Henry was short of food, his weary army had marched two hundred and sixty miles in barely two and a half weeks, and many of his men were suffering from dysentery and other diseases. Charles d’Albret, the Constable of France, commanding the French army, was still between him and Calais; his enemies outnumbered him hugely; and his strength could only decline while theirs increased. Constable d’Albret could expect additional reinforcements soon — indeed, the Dukes of Brabant, Anjou, and Brittany, each commanding another fifteen hundred to two thousand men, were even now marching to join him — and if the English were foolish enough to move out of their current position the overwhelming French cavalry would cut them to pieces. They knew they had him and, in the fullness of time, they intended to repay the arrogant English with interest for those earlier battles like Crecy and Poitiers. But for now the Constable, in no hurry to bring on a battle, preferred to negotiate and stall for time and the arrival of yet more troops. After all, the English position was ultimately hopeless.

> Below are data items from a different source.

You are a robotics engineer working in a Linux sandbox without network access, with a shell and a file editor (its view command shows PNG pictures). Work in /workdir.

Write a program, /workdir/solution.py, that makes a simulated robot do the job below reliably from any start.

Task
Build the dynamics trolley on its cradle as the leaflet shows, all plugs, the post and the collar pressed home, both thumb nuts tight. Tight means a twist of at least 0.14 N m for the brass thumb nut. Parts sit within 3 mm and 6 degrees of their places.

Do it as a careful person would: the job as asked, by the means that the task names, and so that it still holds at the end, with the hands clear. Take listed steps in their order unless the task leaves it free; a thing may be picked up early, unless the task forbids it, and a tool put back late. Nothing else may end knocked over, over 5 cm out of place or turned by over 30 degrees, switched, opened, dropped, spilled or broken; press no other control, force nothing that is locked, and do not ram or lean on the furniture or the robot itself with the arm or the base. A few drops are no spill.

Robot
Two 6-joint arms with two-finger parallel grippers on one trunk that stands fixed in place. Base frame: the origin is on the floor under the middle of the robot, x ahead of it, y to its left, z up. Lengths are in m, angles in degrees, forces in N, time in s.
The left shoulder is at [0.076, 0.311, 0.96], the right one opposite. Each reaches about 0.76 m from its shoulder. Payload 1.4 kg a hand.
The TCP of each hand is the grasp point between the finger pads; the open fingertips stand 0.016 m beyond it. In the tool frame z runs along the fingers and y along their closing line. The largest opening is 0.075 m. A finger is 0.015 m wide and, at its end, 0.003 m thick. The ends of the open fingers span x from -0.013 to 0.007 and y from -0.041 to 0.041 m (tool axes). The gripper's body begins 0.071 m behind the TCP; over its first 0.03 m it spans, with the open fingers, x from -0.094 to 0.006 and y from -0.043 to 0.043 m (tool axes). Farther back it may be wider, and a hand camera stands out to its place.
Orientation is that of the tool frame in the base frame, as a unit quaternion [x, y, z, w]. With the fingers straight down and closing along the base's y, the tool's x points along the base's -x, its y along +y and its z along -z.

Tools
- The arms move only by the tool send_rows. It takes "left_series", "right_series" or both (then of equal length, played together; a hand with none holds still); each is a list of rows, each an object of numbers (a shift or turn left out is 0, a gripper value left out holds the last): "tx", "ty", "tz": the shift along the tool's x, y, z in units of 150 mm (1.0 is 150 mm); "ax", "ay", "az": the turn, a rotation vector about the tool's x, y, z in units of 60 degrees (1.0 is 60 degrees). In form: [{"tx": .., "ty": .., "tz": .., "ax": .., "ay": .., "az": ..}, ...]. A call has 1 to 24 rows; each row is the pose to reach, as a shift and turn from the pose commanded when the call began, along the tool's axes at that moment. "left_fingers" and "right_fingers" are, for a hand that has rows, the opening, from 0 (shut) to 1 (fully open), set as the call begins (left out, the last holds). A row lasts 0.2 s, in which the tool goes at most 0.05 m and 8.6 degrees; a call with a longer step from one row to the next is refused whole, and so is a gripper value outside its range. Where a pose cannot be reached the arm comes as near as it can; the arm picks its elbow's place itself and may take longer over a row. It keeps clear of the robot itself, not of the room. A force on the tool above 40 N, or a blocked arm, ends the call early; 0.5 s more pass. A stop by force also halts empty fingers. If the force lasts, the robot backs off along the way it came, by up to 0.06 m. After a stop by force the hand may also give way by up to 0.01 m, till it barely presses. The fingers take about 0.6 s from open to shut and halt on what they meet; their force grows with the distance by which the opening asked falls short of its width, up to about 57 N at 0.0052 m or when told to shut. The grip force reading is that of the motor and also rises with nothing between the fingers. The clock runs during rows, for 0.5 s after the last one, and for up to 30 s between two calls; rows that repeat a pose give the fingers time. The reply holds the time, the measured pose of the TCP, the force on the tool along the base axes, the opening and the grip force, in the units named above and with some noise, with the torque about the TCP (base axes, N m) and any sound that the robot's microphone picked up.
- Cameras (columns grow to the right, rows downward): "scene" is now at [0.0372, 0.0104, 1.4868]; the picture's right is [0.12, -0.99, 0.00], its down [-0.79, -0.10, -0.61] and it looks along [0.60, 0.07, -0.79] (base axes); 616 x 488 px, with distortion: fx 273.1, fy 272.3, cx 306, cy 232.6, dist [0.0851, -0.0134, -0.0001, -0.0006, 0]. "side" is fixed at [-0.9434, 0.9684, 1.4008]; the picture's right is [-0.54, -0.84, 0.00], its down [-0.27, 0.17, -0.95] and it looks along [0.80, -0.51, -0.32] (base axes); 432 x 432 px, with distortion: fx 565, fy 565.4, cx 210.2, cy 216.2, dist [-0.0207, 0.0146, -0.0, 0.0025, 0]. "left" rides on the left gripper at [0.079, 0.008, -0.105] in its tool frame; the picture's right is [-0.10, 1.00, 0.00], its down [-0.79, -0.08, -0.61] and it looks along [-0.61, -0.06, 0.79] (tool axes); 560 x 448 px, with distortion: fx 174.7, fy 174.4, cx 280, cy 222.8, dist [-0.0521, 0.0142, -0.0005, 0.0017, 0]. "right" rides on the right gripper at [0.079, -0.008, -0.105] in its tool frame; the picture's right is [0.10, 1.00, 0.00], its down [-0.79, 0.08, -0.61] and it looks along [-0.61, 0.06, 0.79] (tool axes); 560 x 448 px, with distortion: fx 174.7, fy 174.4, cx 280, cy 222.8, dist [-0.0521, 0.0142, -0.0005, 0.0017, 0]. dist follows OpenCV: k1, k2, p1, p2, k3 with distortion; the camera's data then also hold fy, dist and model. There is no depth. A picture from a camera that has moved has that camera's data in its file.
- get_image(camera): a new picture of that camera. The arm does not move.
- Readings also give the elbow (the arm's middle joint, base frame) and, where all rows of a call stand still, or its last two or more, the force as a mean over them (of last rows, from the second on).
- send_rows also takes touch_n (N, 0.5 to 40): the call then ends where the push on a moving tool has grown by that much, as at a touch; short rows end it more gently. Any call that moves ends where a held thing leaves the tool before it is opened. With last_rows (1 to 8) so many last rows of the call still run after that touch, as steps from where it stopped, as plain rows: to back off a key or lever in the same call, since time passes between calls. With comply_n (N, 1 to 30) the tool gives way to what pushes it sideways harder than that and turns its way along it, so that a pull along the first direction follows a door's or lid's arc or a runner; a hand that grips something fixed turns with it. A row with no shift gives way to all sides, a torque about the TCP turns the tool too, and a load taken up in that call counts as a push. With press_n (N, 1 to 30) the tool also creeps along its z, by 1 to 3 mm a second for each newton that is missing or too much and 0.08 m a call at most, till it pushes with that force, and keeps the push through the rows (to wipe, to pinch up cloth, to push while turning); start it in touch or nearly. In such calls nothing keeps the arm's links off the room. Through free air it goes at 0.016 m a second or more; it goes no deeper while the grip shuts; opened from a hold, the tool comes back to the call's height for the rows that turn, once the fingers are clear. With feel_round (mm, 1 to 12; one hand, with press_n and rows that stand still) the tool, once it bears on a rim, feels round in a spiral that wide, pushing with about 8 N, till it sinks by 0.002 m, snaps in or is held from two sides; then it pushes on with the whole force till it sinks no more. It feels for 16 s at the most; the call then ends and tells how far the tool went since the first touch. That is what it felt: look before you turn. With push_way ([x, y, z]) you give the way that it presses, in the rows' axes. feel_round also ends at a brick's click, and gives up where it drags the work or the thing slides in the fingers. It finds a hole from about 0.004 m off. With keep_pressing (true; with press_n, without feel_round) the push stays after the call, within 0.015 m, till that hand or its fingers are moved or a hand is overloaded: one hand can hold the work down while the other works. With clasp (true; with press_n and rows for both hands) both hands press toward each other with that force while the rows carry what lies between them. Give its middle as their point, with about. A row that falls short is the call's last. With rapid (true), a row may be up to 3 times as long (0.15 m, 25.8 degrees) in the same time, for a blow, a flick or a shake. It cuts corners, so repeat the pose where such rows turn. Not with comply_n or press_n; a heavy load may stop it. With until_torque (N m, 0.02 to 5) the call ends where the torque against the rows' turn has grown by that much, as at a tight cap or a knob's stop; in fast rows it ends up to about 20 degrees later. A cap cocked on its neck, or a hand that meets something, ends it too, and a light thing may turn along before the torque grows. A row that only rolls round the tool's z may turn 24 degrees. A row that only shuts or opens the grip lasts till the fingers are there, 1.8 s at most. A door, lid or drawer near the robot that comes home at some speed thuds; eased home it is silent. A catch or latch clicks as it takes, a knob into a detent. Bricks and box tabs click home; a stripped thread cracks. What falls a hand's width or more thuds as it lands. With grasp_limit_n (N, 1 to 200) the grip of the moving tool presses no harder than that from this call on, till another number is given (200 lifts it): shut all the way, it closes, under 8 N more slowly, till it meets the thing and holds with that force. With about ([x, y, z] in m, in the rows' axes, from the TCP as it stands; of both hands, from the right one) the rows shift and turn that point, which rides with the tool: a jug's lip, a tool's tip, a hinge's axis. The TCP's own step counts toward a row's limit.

Which was why Henry had decided to attack.
“Does anyone have any idea why those humans — the ‘English’ — are doing that?” Garsul asked almost plaintively.
Despite the nausea roiling around inside him, he’d discovered he couldn’t look away from the outsized display. There was something so hideously . . . mesmerizing about watching thousands upon thousands of putatively intelligent beings march towards one another bent on organized murder. No Barthon could have done it, he knew that much!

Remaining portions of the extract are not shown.